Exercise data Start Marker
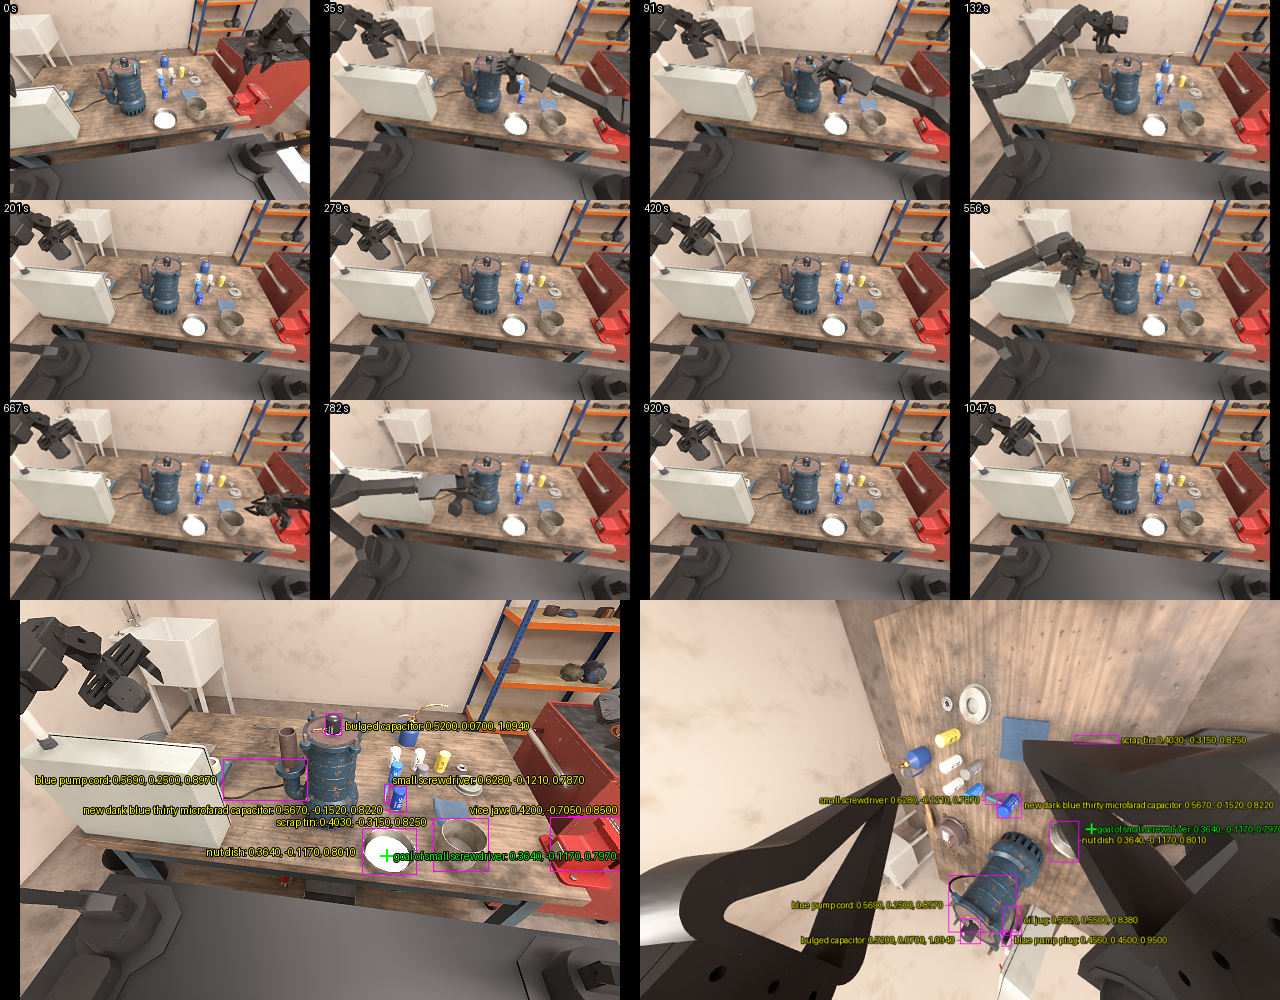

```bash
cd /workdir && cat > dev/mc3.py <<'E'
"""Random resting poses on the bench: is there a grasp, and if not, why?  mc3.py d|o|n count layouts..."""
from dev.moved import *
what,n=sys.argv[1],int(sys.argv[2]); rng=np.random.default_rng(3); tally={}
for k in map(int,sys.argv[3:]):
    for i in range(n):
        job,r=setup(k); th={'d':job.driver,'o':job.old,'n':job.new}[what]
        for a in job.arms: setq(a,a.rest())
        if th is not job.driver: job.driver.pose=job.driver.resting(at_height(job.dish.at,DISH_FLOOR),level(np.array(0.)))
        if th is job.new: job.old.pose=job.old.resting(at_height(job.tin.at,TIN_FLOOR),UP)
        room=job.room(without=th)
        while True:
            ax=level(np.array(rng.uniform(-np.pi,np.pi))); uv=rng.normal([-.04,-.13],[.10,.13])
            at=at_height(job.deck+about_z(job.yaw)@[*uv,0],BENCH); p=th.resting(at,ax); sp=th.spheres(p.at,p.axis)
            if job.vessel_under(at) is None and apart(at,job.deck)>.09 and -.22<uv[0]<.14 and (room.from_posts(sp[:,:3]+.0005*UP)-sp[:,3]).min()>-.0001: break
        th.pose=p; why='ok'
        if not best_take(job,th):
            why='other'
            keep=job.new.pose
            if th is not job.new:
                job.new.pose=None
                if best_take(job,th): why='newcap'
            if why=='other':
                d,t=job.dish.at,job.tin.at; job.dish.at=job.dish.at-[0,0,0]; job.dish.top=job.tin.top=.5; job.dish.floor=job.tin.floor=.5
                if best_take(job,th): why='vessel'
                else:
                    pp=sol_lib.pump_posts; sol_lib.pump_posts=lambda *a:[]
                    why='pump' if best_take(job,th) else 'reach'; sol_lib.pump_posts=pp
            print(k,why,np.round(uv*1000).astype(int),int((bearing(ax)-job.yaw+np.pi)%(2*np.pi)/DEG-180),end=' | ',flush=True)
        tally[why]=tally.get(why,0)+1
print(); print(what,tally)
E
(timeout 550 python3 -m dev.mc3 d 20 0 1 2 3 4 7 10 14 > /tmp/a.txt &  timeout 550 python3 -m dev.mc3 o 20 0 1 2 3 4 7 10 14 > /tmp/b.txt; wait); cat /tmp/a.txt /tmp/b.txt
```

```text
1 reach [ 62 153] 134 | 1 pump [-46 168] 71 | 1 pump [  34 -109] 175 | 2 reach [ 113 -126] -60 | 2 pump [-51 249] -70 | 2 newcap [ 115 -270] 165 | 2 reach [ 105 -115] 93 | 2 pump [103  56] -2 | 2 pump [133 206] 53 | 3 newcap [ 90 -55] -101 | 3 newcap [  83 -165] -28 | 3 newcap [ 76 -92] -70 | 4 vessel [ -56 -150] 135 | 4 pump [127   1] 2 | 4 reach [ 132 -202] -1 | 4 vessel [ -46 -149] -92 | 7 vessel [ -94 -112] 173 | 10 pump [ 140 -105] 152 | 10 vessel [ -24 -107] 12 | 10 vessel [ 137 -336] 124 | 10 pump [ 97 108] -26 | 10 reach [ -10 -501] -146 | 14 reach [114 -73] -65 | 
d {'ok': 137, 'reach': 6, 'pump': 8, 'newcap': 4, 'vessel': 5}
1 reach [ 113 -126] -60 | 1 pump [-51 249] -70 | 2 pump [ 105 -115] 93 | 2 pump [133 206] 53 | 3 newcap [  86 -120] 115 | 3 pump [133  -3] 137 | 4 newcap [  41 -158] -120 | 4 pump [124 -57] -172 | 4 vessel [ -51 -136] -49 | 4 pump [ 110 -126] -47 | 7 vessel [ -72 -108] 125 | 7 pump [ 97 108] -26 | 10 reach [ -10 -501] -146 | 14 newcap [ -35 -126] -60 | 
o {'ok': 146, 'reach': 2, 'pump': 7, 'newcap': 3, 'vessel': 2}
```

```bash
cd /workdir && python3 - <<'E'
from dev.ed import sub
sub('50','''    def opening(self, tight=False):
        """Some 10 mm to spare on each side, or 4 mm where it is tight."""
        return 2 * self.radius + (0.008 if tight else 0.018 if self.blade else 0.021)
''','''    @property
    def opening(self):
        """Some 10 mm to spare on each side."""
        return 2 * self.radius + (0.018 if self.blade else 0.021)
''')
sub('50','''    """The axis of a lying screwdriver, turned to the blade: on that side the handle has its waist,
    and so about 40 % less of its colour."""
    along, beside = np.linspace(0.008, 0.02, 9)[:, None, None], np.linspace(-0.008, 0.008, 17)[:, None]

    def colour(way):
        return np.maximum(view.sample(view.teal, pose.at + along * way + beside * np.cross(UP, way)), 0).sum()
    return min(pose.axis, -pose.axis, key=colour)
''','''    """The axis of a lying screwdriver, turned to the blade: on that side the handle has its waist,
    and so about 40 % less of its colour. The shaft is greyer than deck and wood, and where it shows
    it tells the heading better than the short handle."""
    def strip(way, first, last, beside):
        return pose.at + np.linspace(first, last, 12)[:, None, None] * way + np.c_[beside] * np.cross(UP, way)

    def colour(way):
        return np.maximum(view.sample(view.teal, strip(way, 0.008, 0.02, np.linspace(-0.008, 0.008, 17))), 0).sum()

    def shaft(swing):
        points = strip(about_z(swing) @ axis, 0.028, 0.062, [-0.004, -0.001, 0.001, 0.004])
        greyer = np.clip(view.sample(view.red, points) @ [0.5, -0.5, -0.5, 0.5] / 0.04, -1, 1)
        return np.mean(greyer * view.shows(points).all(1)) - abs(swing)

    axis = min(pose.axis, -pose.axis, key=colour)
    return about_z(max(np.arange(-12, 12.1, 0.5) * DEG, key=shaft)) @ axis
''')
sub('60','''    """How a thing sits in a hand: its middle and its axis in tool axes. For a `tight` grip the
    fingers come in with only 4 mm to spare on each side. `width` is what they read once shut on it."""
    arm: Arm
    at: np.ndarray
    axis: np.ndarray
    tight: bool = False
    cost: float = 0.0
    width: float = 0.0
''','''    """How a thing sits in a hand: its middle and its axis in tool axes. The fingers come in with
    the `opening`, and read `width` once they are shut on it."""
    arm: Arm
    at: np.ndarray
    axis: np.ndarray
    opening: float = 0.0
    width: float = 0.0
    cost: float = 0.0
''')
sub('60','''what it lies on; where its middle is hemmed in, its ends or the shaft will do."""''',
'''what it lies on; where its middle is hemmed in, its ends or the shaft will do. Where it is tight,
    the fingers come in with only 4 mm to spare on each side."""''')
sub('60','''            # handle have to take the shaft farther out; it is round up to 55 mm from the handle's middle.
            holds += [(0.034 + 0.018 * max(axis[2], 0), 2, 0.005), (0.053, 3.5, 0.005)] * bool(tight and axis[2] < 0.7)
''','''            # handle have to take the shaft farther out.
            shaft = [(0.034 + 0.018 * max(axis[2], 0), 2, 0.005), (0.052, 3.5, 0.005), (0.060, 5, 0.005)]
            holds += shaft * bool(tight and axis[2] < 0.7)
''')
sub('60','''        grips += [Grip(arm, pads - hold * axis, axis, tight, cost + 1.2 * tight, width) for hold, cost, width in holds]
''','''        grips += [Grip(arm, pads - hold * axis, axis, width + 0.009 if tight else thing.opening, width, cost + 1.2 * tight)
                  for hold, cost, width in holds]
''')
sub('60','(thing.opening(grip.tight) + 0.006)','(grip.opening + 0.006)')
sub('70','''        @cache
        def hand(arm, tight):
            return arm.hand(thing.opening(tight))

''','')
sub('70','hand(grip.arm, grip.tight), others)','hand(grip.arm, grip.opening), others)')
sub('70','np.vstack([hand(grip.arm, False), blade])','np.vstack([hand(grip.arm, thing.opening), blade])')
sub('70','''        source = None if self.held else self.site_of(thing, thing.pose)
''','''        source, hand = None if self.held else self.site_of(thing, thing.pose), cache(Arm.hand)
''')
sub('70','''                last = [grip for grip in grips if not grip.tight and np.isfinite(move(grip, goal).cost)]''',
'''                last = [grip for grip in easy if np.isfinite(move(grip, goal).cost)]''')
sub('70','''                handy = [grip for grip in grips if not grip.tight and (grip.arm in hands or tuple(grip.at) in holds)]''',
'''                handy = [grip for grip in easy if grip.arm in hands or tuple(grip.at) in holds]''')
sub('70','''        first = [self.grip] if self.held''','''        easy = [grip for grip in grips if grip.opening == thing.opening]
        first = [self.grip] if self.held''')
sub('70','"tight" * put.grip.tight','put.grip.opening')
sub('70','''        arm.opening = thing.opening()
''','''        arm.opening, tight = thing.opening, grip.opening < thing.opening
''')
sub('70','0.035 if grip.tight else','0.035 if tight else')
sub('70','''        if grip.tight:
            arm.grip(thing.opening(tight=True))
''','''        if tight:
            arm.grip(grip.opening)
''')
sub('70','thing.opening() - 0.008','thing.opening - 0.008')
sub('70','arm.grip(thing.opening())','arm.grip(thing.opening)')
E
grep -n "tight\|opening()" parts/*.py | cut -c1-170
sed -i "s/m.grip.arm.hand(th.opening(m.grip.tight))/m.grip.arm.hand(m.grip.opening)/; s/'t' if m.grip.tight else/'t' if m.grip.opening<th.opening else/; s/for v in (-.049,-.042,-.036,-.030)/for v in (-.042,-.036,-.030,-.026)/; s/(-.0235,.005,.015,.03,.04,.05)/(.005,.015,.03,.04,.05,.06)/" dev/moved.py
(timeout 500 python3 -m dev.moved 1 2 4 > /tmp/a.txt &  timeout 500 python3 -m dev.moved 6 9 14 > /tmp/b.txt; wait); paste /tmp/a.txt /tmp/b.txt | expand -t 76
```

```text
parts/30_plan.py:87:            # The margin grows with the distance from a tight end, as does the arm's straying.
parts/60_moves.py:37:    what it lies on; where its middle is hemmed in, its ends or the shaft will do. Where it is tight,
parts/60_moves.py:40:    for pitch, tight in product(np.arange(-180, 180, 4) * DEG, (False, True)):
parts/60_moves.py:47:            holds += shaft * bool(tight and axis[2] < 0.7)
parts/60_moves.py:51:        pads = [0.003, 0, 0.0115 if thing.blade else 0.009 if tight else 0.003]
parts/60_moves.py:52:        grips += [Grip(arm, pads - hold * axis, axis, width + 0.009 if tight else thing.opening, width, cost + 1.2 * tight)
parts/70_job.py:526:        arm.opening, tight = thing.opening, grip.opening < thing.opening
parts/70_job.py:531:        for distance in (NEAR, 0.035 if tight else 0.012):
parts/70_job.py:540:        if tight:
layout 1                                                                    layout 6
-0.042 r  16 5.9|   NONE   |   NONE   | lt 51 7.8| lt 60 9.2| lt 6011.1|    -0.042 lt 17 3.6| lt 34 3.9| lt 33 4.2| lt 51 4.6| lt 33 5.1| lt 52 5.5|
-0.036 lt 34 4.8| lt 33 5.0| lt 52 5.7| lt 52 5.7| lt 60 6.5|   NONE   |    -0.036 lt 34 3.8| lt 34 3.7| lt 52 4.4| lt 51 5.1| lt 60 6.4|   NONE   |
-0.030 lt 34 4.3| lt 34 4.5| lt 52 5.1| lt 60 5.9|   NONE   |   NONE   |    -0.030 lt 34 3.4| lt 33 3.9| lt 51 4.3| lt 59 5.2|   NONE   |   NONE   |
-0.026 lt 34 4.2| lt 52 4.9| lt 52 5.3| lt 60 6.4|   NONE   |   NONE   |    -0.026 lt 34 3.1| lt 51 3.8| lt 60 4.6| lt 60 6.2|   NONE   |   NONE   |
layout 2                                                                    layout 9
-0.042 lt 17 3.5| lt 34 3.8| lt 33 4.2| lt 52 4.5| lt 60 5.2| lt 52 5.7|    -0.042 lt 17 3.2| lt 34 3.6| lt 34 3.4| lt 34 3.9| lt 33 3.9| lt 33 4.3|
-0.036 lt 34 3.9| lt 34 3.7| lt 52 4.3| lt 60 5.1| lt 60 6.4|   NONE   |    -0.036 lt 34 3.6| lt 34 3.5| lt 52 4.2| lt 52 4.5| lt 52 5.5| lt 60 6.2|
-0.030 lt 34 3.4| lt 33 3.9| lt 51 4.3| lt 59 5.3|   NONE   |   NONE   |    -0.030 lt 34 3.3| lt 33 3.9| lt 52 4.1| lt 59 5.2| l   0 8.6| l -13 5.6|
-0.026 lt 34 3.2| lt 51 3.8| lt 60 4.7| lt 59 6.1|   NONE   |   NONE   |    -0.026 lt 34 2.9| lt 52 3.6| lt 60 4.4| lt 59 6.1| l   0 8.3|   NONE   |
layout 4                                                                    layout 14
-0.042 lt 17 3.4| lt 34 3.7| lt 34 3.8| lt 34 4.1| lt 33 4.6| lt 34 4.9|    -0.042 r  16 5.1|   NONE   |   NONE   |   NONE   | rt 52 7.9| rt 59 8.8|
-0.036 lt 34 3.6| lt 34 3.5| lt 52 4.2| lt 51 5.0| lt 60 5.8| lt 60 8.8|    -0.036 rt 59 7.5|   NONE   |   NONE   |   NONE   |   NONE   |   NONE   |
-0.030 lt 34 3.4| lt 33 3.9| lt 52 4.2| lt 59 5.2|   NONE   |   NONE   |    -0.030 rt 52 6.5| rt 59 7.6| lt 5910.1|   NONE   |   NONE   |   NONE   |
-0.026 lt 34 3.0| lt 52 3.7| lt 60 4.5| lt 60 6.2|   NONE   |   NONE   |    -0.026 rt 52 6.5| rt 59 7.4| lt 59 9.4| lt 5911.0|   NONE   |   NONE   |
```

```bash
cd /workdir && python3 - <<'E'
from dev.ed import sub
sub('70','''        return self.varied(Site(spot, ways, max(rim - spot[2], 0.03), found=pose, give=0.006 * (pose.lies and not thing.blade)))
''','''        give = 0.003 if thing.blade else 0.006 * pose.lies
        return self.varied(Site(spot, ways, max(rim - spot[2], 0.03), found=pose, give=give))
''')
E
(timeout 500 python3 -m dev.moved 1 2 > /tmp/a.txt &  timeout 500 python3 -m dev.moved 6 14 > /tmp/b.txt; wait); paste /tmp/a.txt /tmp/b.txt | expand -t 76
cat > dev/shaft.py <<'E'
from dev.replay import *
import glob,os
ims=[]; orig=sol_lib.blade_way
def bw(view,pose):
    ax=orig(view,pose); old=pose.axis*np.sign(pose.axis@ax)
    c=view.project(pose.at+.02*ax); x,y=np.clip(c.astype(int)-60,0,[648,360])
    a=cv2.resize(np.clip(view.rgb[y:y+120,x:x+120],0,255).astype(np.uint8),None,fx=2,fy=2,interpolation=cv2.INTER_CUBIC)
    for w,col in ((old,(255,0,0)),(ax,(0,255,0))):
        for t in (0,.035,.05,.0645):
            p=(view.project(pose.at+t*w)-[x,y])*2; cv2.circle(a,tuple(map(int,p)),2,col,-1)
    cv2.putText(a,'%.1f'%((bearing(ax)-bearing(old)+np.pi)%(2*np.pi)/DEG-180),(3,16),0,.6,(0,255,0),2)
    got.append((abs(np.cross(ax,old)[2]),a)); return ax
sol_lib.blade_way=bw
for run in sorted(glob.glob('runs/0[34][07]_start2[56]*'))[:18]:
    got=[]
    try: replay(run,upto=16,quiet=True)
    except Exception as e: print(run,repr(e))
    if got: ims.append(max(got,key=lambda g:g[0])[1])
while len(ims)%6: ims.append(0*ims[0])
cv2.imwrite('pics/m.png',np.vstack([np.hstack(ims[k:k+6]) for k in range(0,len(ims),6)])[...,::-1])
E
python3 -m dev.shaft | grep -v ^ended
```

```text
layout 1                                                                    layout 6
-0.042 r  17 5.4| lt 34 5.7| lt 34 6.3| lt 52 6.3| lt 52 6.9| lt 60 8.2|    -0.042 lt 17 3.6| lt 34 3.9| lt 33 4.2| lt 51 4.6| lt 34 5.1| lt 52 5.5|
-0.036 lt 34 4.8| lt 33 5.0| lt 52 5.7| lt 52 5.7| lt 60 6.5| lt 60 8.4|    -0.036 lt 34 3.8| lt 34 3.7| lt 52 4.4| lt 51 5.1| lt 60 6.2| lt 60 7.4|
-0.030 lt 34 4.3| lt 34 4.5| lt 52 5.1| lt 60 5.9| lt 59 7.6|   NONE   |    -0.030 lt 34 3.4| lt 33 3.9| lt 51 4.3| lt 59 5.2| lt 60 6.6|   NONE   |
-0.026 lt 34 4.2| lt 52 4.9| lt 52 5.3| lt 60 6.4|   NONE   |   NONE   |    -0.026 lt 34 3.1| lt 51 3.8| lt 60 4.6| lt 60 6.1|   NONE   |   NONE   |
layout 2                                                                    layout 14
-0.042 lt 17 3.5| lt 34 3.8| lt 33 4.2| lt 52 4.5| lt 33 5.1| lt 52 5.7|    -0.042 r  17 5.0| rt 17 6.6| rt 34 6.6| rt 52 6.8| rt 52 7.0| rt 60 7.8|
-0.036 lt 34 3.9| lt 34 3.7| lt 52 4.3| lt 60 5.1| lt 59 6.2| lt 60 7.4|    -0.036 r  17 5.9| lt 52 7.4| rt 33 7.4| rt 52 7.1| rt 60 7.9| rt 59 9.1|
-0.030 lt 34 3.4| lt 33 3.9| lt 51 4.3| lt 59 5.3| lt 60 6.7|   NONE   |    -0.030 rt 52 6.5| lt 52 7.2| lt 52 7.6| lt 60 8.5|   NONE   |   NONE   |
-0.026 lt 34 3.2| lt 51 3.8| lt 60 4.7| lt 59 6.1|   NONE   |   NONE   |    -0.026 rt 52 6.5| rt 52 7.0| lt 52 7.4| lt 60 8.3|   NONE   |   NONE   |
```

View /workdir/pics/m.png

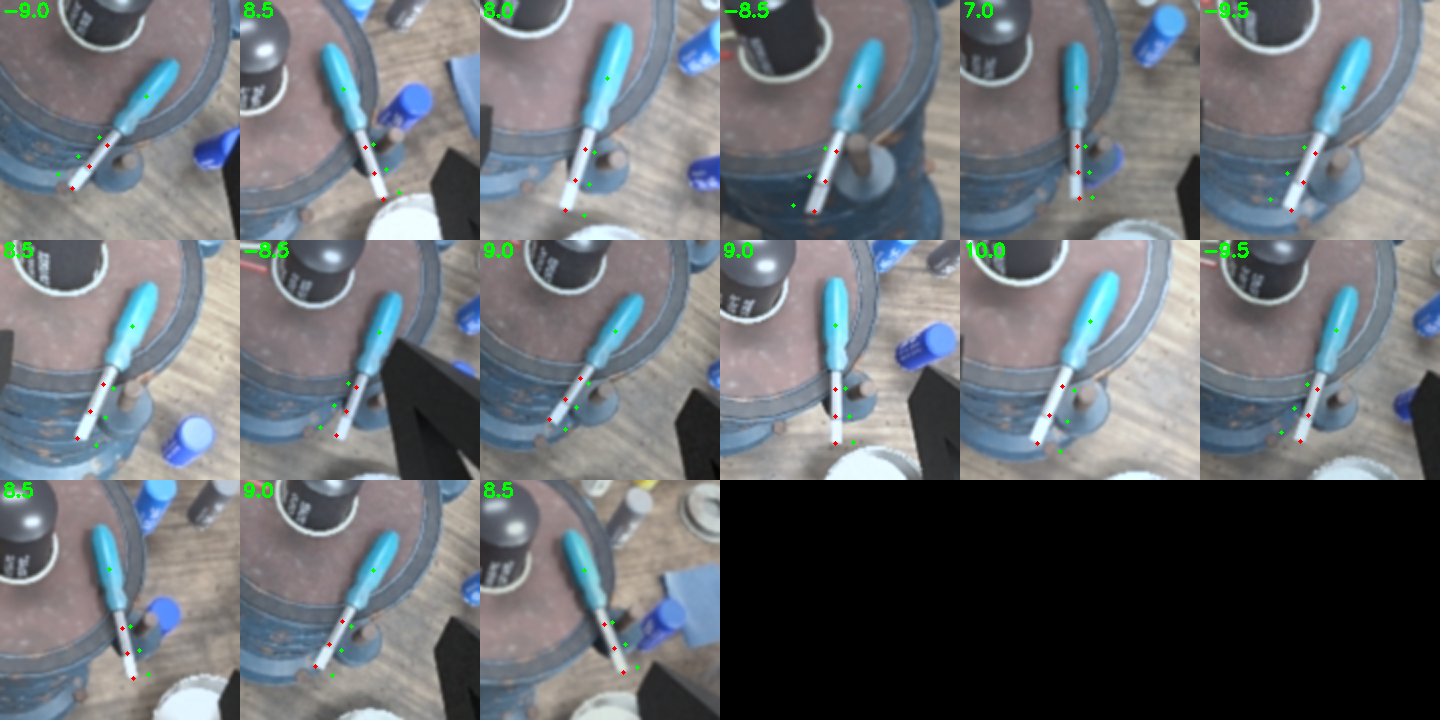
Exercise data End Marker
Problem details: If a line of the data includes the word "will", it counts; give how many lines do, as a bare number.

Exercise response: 3